Under Florida law, any adult involved in an APS investigation who is performing activities of daily living and has the understanding to make their own decisions has the right to opt out of any recommended services or reject APS involvement. APS can only take action if the adult agrees to services, or, if the adult does not have the mental ability to make decisions, by seeking a court order to take action to protect the vulnerable adult from further abuse or neglect. DCF does not have the authority to compel any adults with capacity to comply with an APS investigation. Again, this is defined in Florida law.

APS does not take adults into custody. When working with the elderly, APS can assist with placement into assisted living facilities or nursing homes. The court can also appoint a guardian for an adult.

In Florida, only the court, a law enforcement officer, or a licensed clinician can initiate a Baker Act exam.

Regarding NC:

DCF’s only direct involvement with NC was one APS investigation in 2016. There is no child welfare history.

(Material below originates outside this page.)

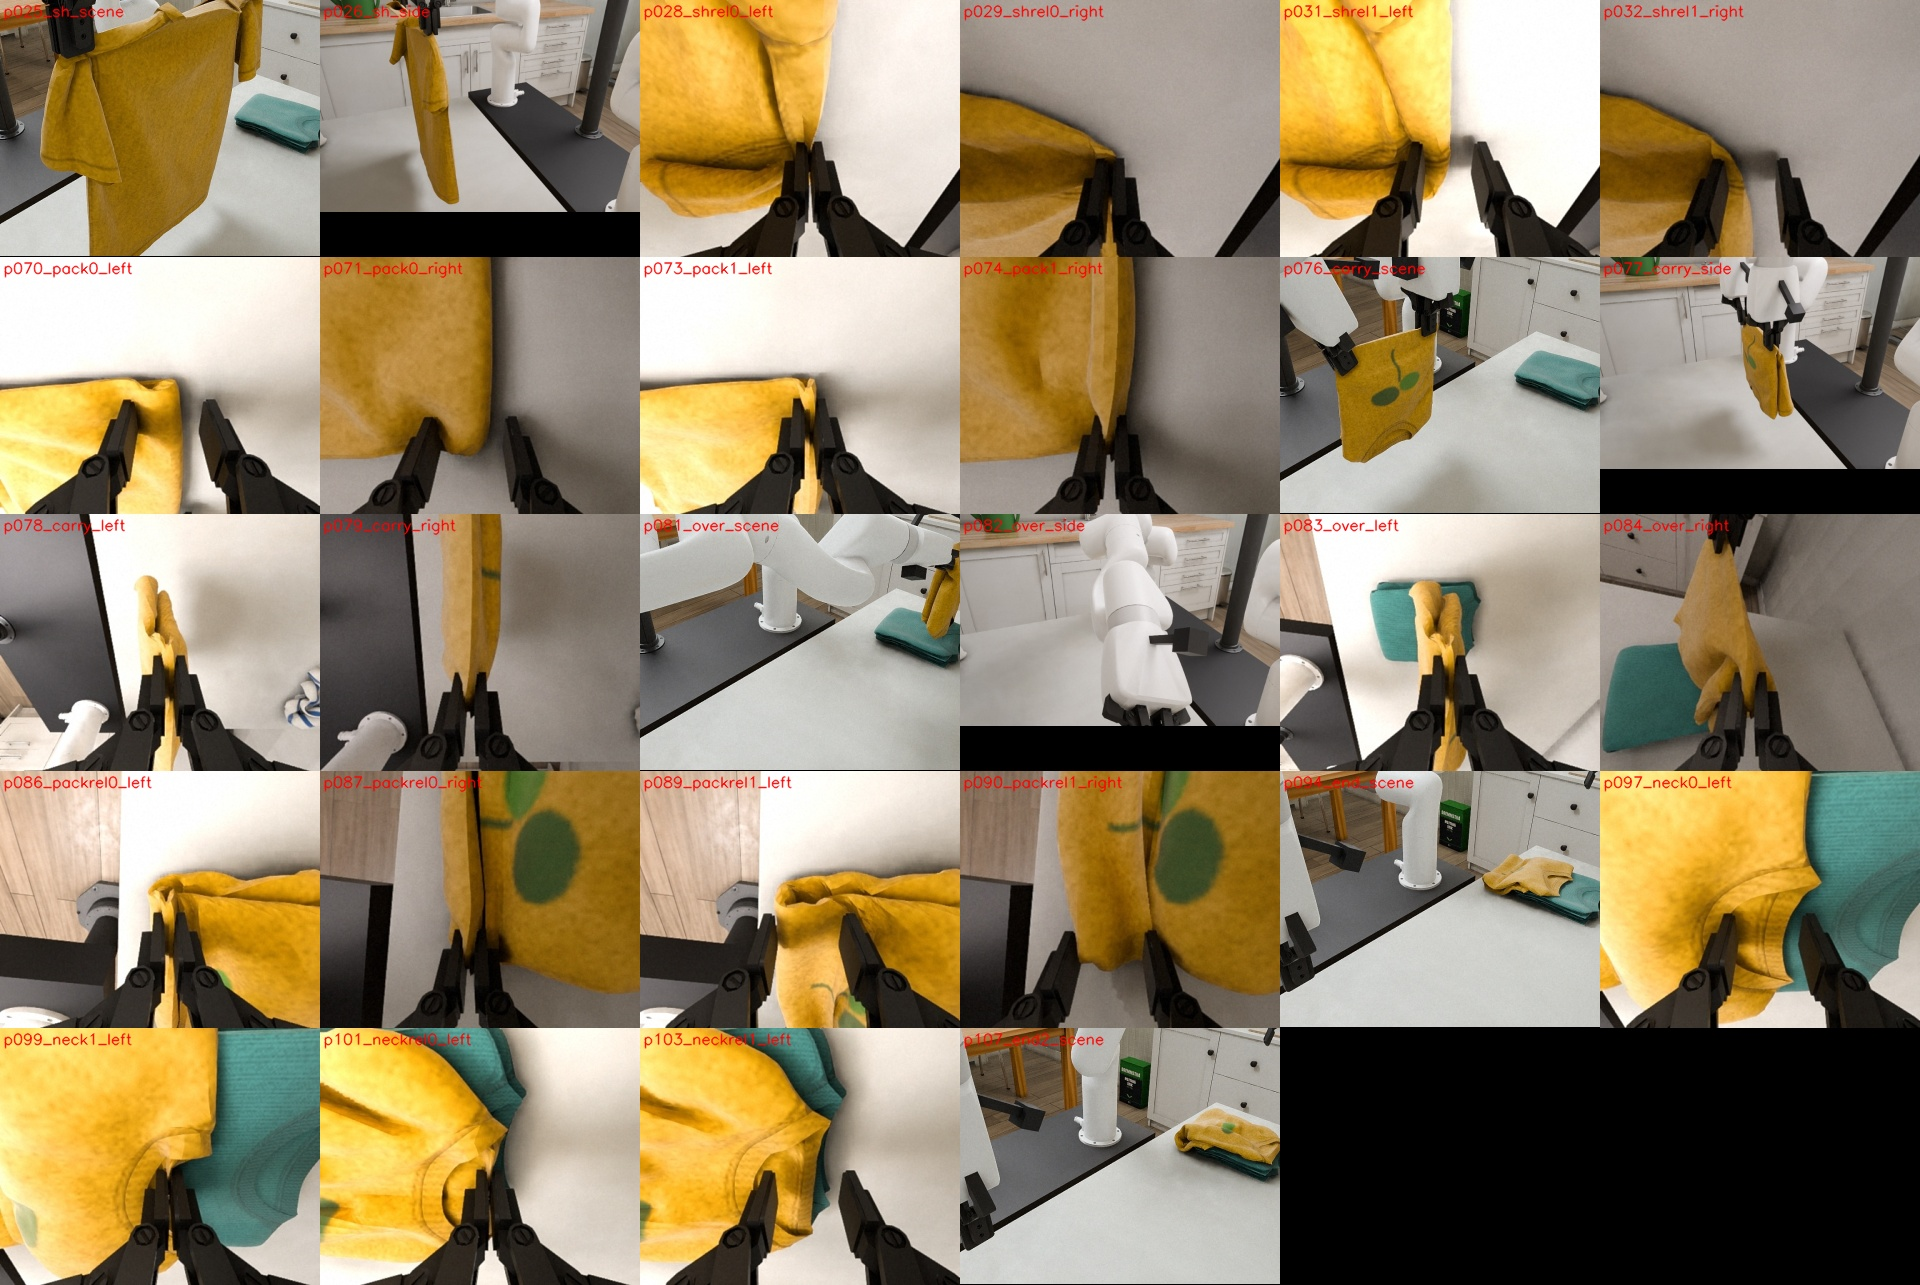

  • The Florida Abuse Hotline received a report on September 28, 2016, of allegations of inadequate supervision and medical neglect of NC by his caregiver, LC. The report was screened in for an adult protective services investigation to be initiated as the alleged victim was an adult, 18 years old.
  • The Adult Protective Investigator commenced the investigation the same day by contacting the school guidance counselor. The school guidance counselor expressed no concerns of abuse or neglect of NC by his caregiver. The school guidance counselor reported that Henderson Behavioral Health’s mobile crisis unit evaluated NC that day and mental health clinicians for Henderson determined he was not a risk to self or others. Again, this evaluation was not done by DCF but by a licensed mental health clinician.
  • According to DCF records, NC was not committed via the Baker Act at any time.
  • The investigator made face to face contact with NC and LC on September 28 at home. Based on information provided by the school guidance counselor and law enforcement and the investigator’s observation, it was determined NC had the capacity to perform activities of daily life and make decisions.
  • During the September 28 home visit, LC reported that NC did not own a firearm.
  • During the September 28 home visit, LC reported that NC was receiving mental health services from Henderson Behavioral Health.
  • On September 28, the investigator made contact with the crisis counselor at Henderson working with NC and LC and reported that services were in place, would be followed up on, medication was properly managed, and there were no concerns for caregiver abuse or neglect.
  • On September 29, the investigator attempted to make additional contacts to verify information related to the report on NC. The school resource officer was contacted and refused to provide specific information to the investigator. Florida law does not give APS the authority to compel law enforcement to provide additional information during an investigation. It also included a discussion with school personnel and no concerns were relayed. • On September 29, upon questioning by the investigator, NC refused to cooperate further with the investigation. An APS investigator cannot compel an adult with capacity to comply with an investigation.
  • NC was receiving services through Henderson. Additional APS services were not needed based on this engagement.
  • At the 30-day mark of the investigation, an Adult Protective Services Supervisor reviewed the investigator’s work and provided guidance.
  • On November 7 and 8, the investigator made multiple attempts to contact school personnel regarding NC’s status.
  • On November 8, the investigator followed up with LC, who reported that there were no further issues with NC and he was actively receiving case management. No further APS services were identified.
  • DCF’s APS investigation was closed on November 12 based on his caregiver’s protective capacity, in-home services through Henderson, and engagement in school.

This investigation is the only direct interaction DCF had with this individual. In Florida, only the court, a law enforcement officer, or a licensed clinician can initiate a Baker Act exam.